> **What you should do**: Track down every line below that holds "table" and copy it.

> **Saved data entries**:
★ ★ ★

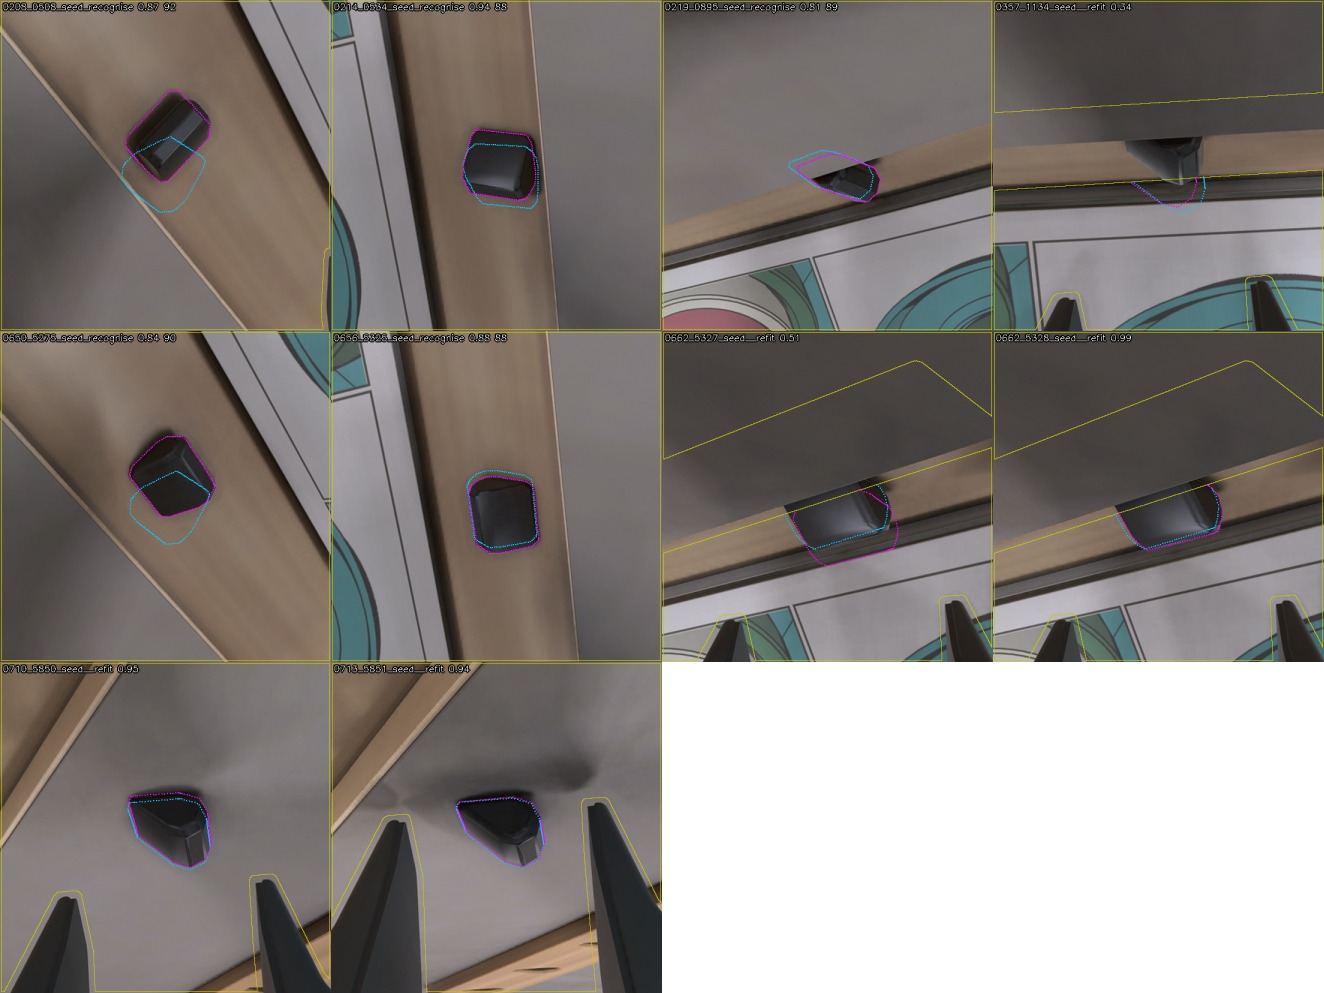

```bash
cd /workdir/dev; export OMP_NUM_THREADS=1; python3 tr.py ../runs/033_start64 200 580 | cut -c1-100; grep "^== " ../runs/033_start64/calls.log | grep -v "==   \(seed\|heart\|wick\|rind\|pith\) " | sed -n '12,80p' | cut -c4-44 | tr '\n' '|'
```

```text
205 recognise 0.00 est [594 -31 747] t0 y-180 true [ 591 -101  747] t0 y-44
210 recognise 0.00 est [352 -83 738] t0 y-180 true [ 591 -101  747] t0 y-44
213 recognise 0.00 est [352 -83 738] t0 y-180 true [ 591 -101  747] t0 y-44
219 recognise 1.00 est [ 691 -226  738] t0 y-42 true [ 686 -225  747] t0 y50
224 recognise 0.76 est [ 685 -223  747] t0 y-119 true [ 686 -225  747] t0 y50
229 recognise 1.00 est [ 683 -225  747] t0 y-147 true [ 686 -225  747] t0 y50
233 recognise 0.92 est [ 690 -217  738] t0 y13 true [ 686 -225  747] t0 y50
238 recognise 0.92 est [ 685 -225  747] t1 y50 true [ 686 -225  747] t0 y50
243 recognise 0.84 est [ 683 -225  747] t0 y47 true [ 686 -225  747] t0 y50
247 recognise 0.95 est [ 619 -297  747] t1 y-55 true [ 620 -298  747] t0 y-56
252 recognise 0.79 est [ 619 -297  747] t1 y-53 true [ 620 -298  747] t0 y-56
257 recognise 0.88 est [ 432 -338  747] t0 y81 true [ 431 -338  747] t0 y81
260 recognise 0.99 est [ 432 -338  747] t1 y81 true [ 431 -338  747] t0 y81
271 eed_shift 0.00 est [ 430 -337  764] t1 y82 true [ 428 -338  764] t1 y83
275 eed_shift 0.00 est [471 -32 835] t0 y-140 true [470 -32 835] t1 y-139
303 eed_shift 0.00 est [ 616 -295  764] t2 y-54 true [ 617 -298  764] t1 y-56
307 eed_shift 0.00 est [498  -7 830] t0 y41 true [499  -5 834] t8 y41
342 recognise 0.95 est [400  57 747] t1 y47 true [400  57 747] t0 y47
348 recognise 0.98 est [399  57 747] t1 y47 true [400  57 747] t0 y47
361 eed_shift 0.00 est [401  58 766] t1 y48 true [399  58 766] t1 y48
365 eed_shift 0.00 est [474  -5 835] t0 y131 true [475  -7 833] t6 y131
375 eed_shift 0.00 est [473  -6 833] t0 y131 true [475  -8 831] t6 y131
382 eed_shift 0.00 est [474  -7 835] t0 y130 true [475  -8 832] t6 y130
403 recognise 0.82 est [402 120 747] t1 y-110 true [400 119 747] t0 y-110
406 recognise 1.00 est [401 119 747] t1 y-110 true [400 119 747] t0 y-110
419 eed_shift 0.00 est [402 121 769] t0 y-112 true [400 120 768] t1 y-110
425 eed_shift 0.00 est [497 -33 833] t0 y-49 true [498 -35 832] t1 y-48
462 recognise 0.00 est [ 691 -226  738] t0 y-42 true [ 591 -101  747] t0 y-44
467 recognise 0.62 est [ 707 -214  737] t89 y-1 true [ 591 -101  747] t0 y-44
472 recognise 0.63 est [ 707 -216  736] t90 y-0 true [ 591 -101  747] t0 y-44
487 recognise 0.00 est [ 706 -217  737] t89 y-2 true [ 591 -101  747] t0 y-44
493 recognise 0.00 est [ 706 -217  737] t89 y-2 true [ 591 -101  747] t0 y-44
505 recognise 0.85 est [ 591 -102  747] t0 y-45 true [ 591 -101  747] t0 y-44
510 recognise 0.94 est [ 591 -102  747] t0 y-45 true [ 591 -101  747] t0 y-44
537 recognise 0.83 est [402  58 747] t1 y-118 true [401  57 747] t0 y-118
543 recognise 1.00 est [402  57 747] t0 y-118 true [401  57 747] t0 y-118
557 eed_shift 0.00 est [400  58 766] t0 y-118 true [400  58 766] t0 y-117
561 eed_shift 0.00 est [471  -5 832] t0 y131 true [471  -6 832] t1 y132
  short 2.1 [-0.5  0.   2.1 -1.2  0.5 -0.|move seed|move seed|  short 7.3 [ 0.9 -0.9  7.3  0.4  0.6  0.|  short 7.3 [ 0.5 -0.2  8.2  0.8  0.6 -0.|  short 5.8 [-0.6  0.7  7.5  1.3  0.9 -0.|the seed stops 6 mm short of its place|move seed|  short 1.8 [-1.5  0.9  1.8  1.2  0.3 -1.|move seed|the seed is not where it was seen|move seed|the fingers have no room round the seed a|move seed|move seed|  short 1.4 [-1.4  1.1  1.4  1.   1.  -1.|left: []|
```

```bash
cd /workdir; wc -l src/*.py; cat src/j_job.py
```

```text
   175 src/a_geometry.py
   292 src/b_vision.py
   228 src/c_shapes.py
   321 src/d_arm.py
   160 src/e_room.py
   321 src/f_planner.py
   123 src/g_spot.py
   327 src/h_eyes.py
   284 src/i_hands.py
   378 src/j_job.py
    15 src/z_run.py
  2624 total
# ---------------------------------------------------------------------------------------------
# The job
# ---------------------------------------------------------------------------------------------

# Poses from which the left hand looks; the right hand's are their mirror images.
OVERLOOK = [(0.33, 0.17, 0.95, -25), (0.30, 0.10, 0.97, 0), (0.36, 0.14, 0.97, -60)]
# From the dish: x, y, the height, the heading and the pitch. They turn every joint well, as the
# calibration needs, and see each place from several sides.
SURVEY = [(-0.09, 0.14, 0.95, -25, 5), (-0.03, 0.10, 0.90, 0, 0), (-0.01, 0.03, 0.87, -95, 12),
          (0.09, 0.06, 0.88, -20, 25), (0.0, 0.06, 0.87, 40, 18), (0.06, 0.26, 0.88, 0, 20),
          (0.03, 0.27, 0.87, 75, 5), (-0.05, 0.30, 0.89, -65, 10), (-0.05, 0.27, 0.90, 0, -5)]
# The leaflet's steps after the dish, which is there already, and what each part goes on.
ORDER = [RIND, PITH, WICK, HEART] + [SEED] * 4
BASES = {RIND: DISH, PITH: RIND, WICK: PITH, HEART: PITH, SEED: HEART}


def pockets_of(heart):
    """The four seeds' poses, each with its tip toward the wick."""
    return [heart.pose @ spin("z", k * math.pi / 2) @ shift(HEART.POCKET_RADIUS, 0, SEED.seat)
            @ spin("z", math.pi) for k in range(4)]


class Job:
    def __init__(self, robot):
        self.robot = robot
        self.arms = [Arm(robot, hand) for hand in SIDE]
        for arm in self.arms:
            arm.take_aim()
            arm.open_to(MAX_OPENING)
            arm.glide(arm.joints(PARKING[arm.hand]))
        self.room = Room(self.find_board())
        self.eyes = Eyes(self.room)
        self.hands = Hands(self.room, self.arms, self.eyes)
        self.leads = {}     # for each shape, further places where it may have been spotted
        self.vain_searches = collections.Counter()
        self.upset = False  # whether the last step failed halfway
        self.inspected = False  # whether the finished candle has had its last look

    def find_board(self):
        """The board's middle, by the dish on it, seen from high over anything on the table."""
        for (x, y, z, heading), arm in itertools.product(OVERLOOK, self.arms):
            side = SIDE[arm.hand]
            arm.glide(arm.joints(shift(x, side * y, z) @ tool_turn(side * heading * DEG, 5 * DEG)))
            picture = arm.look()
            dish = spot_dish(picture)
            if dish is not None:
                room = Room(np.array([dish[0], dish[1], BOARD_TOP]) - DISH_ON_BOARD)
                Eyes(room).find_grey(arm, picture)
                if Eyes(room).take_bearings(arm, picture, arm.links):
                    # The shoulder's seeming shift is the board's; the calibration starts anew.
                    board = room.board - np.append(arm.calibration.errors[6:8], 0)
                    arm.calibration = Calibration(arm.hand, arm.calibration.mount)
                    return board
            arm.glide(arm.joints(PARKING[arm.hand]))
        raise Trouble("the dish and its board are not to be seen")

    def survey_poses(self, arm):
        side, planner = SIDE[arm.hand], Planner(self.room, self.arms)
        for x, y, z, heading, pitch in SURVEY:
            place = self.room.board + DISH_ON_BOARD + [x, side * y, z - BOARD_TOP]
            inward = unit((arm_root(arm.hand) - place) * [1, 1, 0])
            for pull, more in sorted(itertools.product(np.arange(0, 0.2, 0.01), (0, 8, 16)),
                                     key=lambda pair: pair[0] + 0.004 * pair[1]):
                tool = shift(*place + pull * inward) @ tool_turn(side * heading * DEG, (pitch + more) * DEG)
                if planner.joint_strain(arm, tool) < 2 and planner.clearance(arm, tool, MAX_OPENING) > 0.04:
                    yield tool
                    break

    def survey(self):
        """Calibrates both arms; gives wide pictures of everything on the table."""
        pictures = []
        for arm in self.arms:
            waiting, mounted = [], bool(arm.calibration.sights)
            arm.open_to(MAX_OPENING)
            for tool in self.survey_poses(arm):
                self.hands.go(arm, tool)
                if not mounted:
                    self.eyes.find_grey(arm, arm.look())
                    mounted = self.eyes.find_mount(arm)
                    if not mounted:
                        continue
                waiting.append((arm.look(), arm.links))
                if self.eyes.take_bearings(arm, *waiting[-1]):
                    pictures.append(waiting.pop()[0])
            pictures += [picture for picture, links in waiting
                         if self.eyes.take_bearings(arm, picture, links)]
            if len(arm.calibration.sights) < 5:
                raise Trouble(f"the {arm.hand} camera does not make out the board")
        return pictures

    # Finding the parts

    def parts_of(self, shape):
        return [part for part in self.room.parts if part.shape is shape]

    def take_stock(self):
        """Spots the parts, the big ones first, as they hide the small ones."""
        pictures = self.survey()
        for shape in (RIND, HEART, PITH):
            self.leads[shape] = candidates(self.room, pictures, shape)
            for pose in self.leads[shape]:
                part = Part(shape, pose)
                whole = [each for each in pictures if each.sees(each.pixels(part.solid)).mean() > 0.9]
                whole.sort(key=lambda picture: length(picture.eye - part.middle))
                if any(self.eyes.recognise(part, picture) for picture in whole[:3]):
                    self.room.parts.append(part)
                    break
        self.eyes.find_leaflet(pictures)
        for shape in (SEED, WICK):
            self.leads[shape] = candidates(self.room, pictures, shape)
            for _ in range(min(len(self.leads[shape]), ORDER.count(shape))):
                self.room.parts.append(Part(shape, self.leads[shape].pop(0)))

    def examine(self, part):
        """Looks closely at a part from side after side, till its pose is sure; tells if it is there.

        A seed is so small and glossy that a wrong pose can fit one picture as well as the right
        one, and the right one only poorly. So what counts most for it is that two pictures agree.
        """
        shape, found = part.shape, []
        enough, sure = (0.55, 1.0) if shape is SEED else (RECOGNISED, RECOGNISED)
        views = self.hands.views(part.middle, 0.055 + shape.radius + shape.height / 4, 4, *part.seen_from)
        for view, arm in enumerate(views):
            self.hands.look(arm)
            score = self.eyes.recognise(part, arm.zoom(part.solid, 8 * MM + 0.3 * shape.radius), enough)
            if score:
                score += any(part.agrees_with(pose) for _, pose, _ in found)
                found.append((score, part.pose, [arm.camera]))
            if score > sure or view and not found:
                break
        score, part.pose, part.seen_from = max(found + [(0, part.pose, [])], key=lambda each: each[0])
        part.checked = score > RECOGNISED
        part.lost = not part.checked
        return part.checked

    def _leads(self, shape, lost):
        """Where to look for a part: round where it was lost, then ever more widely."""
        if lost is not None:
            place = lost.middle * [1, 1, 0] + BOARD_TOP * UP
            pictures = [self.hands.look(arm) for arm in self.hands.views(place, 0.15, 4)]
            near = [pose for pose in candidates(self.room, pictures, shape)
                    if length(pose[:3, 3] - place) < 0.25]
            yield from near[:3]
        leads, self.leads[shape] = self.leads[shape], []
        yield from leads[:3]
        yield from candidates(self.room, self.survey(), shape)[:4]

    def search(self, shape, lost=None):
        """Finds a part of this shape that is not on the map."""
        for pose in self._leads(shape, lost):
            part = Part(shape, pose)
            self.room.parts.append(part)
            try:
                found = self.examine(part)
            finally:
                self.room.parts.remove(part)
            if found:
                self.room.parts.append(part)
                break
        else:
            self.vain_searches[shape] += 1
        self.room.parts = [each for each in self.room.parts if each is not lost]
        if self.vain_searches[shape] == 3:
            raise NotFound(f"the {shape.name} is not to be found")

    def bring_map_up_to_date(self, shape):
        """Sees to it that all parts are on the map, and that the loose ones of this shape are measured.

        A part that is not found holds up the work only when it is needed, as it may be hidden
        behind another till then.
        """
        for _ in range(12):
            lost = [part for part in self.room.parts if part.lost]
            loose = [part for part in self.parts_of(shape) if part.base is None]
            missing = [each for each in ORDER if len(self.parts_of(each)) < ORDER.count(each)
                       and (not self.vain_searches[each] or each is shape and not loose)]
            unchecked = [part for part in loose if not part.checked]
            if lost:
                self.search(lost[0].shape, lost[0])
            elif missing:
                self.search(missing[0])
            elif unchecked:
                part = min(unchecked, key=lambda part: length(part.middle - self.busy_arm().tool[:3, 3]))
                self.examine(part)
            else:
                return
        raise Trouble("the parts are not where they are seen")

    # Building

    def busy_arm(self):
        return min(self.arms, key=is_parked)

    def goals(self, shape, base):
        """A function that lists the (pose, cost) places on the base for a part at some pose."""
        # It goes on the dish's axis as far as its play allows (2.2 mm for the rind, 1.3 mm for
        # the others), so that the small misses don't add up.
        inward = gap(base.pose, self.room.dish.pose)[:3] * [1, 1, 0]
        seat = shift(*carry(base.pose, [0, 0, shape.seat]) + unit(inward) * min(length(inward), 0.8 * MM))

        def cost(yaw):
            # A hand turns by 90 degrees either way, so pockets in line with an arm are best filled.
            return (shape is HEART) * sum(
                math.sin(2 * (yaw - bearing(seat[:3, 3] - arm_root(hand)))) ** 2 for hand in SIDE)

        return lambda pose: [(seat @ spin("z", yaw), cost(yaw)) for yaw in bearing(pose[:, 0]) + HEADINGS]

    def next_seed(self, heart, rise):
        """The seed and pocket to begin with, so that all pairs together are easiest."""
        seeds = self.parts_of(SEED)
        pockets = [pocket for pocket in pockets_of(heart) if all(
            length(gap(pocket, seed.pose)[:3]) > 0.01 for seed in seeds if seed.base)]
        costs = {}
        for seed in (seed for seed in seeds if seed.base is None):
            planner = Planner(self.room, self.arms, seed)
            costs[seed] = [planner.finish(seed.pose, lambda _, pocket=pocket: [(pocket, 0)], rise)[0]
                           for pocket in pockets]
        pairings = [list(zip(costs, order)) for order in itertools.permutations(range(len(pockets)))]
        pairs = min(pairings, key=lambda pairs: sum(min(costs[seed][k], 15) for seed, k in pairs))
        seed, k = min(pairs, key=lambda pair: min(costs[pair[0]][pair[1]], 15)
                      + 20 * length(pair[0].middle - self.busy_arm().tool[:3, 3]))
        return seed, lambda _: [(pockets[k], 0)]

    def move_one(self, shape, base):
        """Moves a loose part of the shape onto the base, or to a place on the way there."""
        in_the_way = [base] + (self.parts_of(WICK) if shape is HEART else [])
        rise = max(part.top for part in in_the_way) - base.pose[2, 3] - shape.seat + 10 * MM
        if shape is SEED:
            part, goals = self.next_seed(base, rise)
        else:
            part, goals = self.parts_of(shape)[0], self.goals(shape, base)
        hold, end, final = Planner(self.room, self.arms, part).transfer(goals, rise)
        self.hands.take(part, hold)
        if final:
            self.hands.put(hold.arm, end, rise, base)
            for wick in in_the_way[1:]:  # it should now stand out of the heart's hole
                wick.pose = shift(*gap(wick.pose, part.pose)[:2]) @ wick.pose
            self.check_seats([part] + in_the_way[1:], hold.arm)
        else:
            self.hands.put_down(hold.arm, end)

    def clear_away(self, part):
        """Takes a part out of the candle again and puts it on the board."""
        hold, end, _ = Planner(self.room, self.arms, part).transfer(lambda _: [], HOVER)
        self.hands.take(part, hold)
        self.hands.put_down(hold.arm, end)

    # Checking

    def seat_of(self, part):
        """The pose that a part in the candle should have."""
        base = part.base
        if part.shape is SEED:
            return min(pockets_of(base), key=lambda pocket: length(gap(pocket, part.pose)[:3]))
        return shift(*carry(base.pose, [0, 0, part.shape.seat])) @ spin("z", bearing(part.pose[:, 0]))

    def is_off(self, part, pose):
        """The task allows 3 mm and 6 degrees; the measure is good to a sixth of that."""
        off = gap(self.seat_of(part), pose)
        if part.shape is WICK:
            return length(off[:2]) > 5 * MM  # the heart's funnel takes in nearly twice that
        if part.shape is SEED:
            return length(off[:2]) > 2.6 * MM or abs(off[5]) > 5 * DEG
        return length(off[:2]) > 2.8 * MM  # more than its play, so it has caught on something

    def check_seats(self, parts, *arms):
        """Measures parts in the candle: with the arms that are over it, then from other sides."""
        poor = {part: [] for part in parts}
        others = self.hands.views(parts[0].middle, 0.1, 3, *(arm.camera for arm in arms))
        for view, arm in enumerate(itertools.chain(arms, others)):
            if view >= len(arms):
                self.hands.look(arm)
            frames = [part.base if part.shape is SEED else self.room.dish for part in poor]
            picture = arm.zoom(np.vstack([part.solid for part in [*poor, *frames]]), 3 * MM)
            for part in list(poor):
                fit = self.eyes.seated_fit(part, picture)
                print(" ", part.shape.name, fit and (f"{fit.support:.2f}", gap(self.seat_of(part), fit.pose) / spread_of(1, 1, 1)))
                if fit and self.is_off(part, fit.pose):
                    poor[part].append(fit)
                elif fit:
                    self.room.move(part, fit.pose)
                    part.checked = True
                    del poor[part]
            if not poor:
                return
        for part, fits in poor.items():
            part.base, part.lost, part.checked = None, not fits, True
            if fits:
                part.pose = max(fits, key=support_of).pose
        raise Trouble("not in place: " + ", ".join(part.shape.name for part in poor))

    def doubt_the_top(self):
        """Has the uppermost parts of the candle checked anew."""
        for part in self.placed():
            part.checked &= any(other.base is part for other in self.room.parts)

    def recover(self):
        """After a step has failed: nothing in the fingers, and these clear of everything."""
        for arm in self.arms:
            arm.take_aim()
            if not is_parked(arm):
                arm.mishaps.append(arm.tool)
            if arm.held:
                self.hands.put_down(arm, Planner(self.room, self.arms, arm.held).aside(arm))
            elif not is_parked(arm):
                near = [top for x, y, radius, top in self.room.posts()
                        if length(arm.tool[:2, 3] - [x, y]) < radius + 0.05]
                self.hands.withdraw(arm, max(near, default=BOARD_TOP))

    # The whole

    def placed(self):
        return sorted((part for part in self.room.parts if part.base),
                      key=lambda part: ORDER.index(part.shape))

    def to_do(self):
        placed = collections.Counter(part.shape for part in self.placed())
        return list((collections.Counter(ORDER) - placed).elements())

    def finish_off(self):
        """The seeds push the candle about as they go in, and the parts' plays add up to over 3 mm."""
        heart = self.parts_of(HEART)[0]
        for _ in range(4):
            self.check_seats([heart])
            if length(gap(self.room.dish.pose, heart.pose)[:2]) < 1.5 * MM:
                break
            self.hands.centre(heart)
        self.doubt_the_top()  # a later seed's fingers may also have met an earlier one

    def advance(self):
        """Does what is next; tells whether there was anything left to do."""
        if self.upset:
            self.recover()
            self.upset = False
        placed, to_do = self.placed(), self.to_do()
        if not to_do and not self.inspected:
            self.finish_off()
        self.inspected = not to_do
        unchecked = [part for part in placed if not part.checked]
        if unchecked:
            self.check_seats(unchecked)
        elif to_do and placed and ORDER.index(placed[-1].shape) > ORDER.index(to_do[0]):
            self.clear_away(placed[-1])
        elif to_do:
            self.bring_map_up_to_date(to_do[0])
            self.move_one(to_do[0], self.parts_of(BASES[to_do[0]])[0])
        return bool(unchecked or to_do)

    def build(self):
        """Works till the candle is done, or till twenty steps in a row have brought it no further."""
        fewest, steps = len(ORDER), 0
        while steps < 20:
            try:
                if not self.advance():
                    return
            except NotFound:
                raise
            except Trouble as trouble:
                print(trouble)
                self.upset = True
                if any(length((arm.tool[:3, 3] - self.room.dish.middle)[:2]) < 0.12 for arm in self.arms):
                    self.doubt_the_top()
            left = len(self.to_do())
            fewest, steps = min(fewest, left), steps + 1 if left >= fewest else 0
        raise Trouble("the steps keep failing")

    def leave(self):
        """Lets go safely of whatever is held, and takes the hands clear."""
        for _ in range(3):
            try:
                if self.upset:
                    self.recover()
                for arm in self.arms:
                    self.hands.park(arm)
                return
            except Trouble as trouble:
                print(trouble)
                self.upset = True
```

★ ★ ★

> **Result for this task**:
        """The board's middle, by the dish on it, seen from high over anything on the table."""
        """Calibrates both arms; gives wide pictures of everything on the table."""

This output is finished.